Un système d’enseignement accessible destiné aux apprenants adultes est souvent limité par l’offre ou par le coût. De nombreux facteurs tels que la race, le sexe, les handicaps et les origines ethniques et sociales y sont également pour quelque chose.

L’accès à l’éducation est essentiel à l’autonomisation des femmes dans le monde. Selon le Rapport de suivi mondial sur l’éducation pour tous 2008, un adulte sur cinq ne possède pas les compétences de base en littératie et les femmes comptent pour les deux tiers des analphabètes dans le monde. En fait, trois quarts de tous les pays, à partir desquels le Programme d’Éducation pour tous a fait des projections, ne réaliseront pas l’objectif fixé de réduire l’analphabétisme chez les adultes de 50 % d’ici 2015.

Des comptoirs offrant des services de programmes éducatifs et de mentorat situés dans les voisinages locaux constituent un premier pas vers l’acquisition de nouvelles compétences par les apprenants marginalisés. Ces programmes sont souvent susceptibles de s’adapter plus rapidement à l’évolution des tendances sociales. Les apprenants adultes requièrent des possibilités d’études qui les encouragent à mettre de côté leur crainte du changement et qui les aident à adopter une vision plus large des possibilités qui s’offrent à eux pour s’épanouir pleinement.

Forte du succès remporté partout au Canada par la Semaine internationale des apprenants adultes, célébrée au Canada depuis 2002, la Fédération canadienne pour l’alphabétisation en français (FCAF) était heureuse de tenir une rencontre du Réseau permanent des personnes apprenantes francophones les 12 et 13 mars à Brampton.

« Les adultes francophones ont le droit d’avoir accès, tout au long de leur vie, à des services, des programmes et des formations adaptés à leurs besoins, déclare Normand Lévesque, directeur général de la FCAF. Le développement social, politique et économique d’un pays comme le Canada repose sur la capacité à justement répondre aux besoins criants de ces adultes. »

La rencontre nationale présentée au Collège du Savoir a marqué le début d’un processus de réflexion sur le rôle du Réseau des personnes apprenantes au sein de la FCAF. Une vingtaine de centres d’éducation communautaire de partout au pays, hormis la Saskatchewan, ont discuté de l’établissement d’un comité d’apprenants au niveau fédéral sur une base permanente, afin de donner de la force aux revendications. Cette rencontre visait à établir à Ottawa une extension de l’activité tenue à chaque octobre nommée Alphabétis-action, où des apprenants sont jumelés à des politiciens de tout ordre (ministres, sous-ministres, simples députés) dans un effort concret de sensibilisation.
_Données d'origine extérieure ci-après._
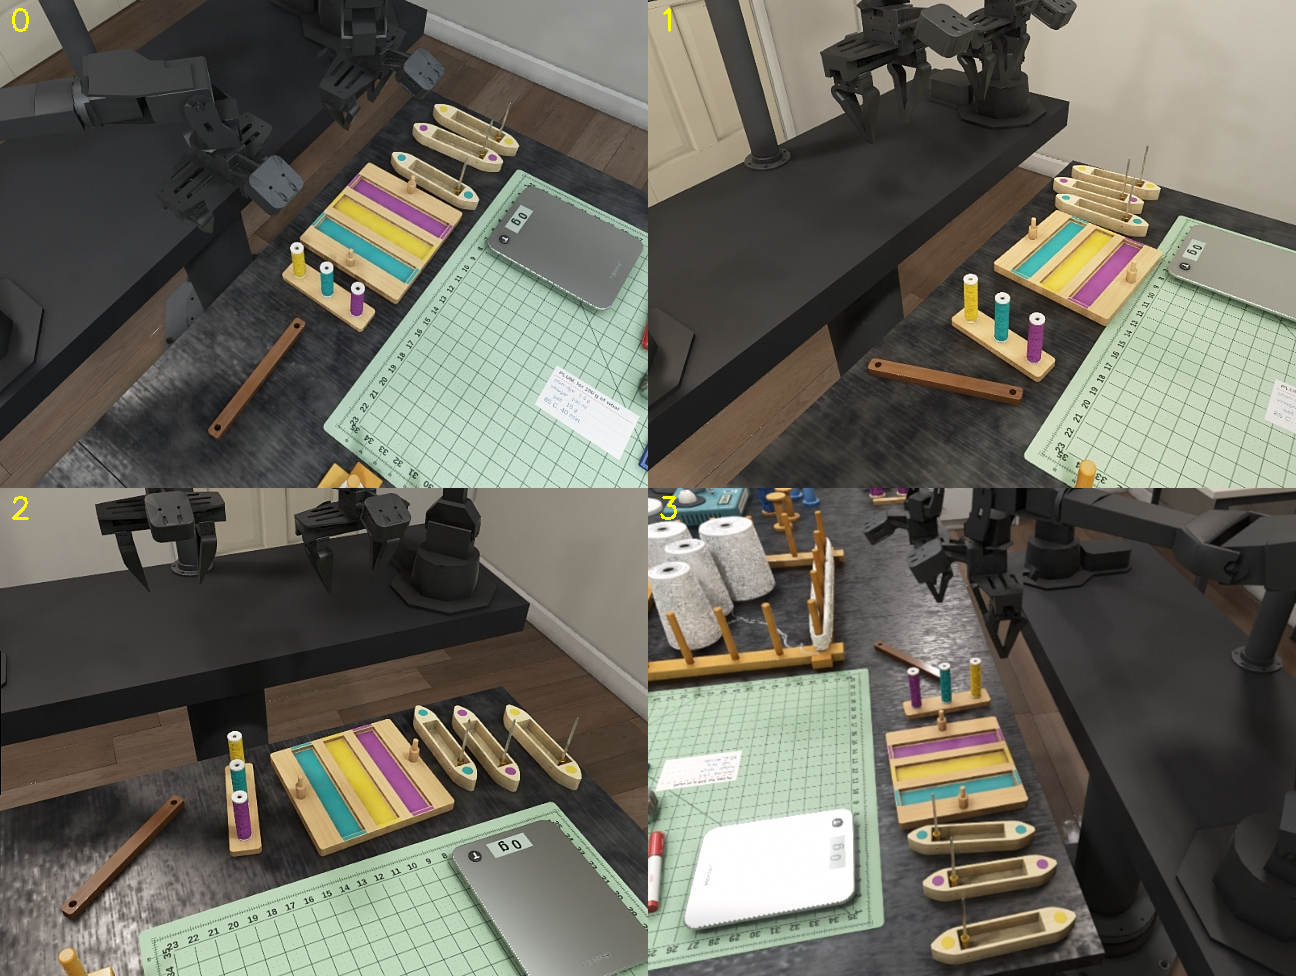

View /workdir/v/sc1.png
Puisqu’aucune autre province, à l’exception du Québec, ne possède de politique officielle face à l’éducation aux adultes, la survie des divers centres demeure toujours précaire, au gré des fluctuations politiques pas toujours favorables au fait français, d’où l’importance de la fondation d’un comité permanent d’apprenants au niveau fédéral. Un tel comité pourra faire valoir les revendications suivantes : défendre le droit à l’éducation aux adultes; susciter la participation des apprenants et des communautés touchées; démontrer les résultats concrets de l’alphabétisation des adultes; et finalement, encourager les personnes à lire et à écrire.

Photo : La Fédération canadienne pour l’alphabétisation en français a tenu une rencontre du Réseau permanent des personnes apprenantes francophones les 12 et 13 mars au Collège du Savoir à Brampton.